Diesmal erwische ich die Nummer zwei. Moderatorin Nicole schwingt ihren
Leuchtstab in die Höhe und der 70-Personen-Trupp bewegt sich in Richtung
Central. Die Leute sind deutlich entspannter, und wir fühlen uns alle schon
ganz verbunden. Auf dem Weg zu meinem Sitzplatz im Restaurant Commercio werd ich
von zwei Jungs angejohlt, mich doch zu ihnen zu setzen. Guten Mutes lächle ich
zurück, zieh aber weiter und setze mich an den Tisch mit meiner Nummer. Diesmal
stimmt das Männer-Frauen-Verhältnis. Das Dessert, der Drink und die DJane
werden angekündigt. Und dann gehts etwas deutlicher zur Sache. Obs an der
fortgeschrittenen Zeit liegt - es ist kurz vor Mitternacht - oder daran, dass
meine vorherigen Tischnachbarn einfach nicht an mir interessierrt waren, weiss
ich nicht. Doch nun wollen sie es wissen. «Wie bist du zu dem geworden, was du
bist?» «Warum isst du Fleisch?» «Was? Gaddafi bereitet dir Sorgen?»
Ich werde ganz offensichtlich eingestuft. Und mache mit. Hinter den Fragen
versteckt sich der Versuch, schnell und eindeutig Moral, Einstellung und
Lebensweise zu erkennen. Nach einer Weile wird klar, der neben mir, das ist
nichts. Gegenseitig. Wir drehen die Köpfe und wechseln Gesprächspartner. Next!
Als wärs das Normalste der Welt. Der neue Typ ist ehrlich gesagt auch nichts.

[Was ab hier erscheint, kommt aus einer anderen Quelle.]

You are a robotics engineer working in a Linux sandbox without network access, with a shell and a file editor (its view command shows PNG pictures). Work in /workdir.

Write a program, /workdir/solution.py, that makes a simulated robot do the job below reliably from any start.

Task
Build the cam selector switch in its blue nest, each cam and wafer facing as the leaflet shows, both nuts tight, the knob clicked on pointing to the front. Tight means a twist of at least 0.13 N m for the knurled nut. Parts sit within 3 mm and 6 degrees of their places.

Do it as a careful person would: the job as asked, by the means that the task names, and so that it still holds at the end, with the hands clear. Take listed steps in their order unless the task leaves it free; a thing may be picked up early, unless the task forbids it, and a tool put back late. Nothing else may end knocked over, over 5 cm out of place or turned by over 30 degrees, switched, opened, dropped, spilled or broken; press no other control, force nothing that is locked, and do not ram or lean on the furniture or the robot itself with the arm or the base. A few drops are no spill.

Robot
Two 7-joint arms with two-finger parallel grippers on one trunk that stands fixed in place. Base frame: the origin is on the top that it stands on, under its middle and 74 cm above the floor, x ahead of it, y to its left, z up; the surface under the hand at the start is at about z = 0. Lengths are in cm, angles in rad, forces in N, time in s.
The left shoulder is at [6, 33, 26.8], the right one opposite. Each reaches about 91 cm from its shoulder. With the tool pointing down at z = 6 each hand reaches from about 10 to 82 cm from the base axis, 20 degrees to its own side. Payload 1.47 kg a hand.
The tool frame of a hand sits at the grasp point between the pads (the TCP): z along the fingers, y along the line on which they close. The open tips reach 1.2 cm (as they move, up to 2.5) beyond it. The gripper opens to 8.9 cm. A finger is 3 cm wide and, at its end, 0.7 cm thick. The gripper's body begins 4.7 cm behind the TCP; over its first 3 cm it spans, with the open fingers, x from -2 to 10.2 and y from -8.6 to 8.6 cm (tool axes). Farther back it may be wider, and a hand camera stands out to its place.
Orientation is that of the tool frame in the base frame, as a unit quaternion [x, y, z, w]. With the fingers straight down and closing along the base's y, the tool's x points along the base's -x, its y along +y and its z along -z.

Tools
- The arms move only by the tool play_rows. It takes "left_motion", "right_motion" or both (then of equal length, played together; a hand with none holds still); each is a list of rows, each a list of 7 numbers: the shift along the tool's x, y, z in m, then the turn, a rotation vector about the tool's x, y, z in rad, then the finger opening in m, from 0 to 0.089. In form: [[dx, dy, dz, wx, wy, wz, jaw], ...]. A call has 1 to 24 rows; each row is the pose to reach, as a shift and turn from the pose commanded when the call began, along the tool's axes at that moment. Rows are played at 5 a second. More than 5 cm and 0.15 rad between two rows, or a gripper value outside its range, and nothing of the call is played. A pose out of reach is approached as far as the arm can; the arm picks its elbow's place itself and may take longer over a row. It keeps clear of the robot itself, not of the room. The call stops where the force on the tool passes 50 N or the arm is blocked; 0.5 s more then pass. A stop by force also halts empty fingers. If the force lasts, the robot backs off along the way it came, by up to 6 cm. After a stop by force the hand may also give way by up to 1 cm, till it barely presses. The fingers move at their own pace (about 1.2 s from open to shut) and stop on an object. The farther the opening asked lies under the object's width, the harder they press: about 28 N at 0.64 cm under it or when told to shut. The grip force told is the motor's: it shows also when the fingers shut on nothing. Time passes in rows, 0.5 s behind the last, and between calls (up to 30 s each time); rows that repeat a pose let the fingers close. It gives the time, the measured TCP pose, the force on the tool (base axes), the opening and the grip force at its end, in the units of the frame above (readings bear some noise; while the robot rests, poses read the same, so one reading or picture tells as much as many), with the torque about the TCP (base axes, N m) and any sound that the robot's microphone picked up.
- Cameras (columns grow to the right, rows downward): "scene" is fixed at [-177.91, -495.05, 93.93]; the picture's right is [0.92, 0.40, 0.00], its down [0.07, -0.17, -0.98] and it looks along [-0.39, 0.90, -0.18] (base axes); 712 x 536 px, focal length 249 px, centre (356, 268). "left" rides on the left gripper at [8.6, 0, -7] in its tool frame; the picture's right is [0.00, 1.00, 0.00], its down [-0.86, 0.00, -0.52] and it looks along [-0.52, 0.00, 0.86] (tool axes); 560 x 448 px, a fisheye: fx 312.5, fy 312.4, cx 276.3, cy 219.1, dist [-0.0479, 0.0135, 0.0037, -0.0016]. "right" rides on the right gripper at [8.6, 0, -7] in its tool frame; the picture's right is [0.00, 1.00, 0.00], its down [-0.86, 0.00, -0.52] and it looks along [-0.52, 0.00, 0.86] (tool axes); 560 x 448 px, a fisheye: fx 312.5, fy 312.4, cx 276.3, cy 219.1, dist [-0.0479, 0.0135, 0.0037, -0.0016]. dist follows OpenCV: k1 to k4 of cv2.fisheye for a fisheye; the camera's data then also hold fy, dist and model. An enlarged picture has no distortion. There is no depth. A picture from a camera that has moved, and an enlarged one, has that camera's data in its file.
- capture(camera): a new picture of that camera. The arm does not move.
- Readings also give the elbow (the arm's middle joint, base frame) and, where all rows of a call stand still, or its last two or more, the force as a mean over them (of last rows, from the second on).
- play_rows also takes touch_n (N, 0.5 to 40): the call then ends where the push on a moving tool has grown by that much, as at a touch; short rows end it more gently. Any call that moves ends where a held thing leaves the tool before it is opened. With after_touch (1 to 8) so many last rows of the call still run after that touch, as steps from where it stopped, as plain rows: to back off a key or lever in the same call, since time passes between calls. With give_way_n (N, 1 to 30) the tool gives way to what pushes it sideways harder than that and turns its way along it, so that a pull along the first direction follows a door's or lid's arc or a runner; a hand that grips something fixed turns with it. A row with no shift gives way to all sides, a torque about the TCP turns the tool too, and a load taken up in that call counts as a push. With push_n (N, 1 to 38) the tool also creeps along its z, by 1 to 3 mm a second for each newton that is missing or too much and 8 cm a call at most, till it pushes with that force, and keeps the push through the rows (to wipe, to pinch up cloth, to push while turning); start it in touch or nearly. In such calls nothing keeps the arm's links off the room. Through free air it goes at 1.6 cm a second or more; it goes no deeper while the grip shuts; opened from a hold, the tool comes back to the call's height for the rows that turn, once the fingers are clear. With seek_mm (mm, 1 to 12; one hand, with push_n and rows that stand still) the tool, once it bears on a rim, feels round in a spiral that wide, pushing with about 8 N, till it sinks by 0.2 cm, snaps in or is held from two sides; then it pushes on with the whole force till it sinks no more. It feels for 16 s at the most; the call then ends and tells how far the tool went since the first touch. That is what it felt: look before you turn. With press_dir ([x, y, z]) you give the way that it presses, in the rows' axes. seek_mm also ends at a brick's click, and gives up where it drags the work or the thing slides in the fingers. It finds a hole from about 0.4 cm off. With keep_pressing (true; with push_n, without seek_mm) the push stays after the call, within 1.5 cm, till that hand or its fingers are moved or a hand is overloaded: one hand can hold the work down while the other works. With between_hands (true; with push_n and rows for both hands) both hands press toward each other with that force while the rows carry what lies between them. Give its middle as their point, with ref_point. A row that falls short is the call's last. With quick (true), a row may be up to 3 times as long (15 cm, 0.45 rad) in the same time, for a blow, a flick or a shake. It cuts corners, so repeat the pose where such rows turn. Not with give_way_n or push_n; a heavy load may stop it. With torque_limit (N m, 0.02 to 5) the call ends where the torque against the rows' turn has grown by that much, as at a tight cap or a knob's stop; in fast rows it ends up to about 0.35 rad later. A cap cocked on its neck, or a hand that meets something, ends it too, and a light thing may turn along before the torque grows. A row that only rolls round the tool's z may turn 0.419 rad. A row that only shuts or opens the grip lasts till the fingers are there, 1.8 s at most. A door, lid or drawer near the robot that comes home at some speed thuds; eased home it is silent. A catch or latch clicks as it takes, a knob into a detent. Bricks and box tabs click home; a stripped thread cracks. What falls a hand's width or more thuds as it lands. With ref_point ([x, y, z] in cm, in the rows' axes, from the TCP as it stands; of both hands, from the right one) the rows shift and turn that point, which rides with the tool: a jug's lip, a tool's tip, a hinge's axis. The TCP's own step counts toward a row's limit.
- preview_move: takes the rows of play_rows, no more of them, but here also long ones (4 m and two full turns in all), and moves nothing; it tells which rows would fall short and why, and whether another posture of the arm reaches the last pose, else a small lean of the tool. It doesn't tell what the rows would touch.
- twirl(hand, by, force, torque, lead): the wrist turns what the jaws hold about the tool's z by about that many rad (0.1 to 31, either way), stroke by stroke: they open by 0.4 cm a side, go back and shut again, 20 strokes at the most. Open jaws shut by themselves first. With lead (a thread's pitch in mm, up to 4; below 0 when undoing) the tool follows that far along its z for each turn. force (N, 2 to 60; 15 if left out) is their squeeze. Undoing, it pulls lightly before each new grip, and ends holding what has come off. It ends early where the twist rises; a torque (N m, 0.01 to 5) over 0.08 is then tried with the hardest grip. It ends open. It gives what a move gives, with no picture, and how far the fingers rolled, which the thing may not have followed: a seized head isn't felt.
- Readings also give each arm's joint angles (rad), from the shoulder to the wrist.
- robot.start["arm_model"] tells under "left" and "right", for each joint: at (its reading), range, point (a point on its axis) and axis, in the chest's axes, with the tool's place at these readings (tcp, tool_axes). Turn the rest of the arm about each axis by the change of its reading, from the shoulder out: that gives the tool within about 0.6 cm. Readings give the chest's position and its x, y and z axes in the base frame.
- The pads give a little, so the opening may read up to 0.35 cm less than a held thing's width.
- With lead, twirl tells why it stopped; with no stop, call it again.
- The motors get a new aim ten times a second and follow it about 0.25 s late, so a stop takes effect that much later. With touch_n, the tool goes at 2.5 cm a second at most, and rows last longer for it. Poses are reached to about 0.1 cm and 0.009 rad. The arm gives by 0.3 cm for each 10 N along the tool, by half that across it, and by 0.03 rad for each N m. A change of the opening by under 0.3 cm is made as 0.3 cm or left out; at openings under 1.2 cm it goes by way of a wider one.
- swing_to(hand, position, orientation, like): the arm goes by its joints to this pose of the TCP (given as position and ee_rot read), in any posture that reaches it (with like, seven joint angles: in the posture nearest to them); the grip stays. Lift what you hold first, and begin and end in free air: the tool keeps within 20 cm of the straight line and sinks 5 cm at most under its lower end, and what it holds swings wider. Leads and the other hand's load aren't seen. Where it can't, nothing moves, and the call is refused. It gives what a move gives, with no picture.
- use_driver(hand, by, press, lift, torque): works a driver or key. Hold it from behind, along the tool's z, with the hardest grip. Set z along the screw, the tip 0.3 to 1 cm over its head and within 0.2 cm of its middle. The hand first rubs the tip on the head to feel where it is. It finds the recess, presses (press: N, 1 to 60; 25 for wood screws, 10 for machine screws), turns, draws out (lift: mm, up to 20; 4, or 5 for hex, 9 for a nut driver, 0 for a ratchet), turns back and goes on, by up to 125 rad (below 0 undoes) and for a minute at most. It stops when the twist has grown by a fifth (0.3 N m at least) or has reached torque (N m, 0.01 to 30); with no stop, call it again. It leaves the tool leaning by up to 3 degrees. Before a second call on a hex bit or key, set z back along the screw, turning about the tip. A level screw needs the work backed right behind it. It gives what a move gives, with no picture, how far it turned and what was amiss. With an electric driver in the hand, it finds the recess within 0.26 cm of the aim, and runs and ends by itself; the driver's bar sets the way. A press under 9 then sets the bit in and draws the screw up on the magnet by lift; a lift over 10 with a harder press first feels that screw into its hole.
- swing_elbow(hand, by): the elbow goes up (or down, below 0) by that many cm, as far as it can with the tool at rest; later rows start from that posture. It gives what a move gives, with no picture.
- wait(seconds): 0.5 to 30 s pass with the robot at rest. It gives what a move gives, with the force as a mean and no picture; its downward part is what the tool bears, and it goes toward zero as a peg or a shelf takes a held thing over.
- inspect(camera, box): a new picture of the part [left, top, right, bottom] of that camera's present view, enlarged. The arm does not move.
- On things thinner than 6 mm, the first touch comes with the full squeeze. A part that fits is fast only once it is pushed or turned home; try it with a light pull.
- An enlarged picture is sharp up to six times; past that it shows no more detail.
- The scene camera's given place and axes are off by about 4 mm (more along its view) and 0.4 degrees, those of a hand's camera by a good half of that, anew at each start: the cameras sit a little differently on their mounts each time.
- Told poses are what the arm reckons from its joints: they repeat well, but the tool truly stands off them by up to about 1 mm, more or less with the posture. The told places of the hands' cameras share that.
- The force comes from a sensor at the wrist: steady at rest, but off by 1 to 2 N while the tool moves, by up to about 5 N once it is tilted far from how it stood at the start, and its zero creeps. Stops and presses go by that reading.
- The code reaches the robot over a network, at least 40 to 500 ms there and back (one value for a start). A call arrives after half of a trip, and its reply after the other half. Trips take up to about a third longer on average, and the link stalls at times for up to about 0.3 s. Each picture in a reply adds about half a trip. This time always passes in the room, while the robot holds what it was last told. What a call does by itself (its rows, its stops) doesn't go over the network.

Aber er sieht gut aus, ihm sitzt der Schalk im Nacken und der Humor auf der
Zunge, da plaudert man gern ein bisschen weiter. Bis er sich dann einfach mir
nichts dir nichts abwendet und der nächsten Dame annimmt. Es ist die Blondine
von vorhin. Ihr ist auch nicht ganz wohl dabei und sie schaut mich fast so
intensiv an wie ihn. Doch den Typen schert das wenig, ich bin schon eingestuft,
er ist jetzt an ihr interessiert. So ist das wohl unter bekennenden Singles.
Zum Schluss eine Telefonnummer
Nach der Glace-Früchte-Kombination und dem Grappa löst sich die
Tischordnung langsam auf, die Leute trudeln durch den Raum, schwingen das
Tanzbein. Ich schwinge mit, bis ich mich an der Bar mit einer Bekannten und
einem St. Galler unterhalte. Er erzählt von Reptilien und
«Zollformalitätsproblemen», und obwohl er das nicht weiter ausführen will,
biegen wir uns vor Lachen. Als ich mich verabschiede, fragt er nach meiner
Telefonnummer. Meine erste Reaktion: Hä, warum das denn?! Aber dann wird mir
klar, dass das ja irgendwie doch der Zweck des Moving Diners war. Und dass einem
das nicht immer bewusst war, das spricht doch für die Veranstaltung.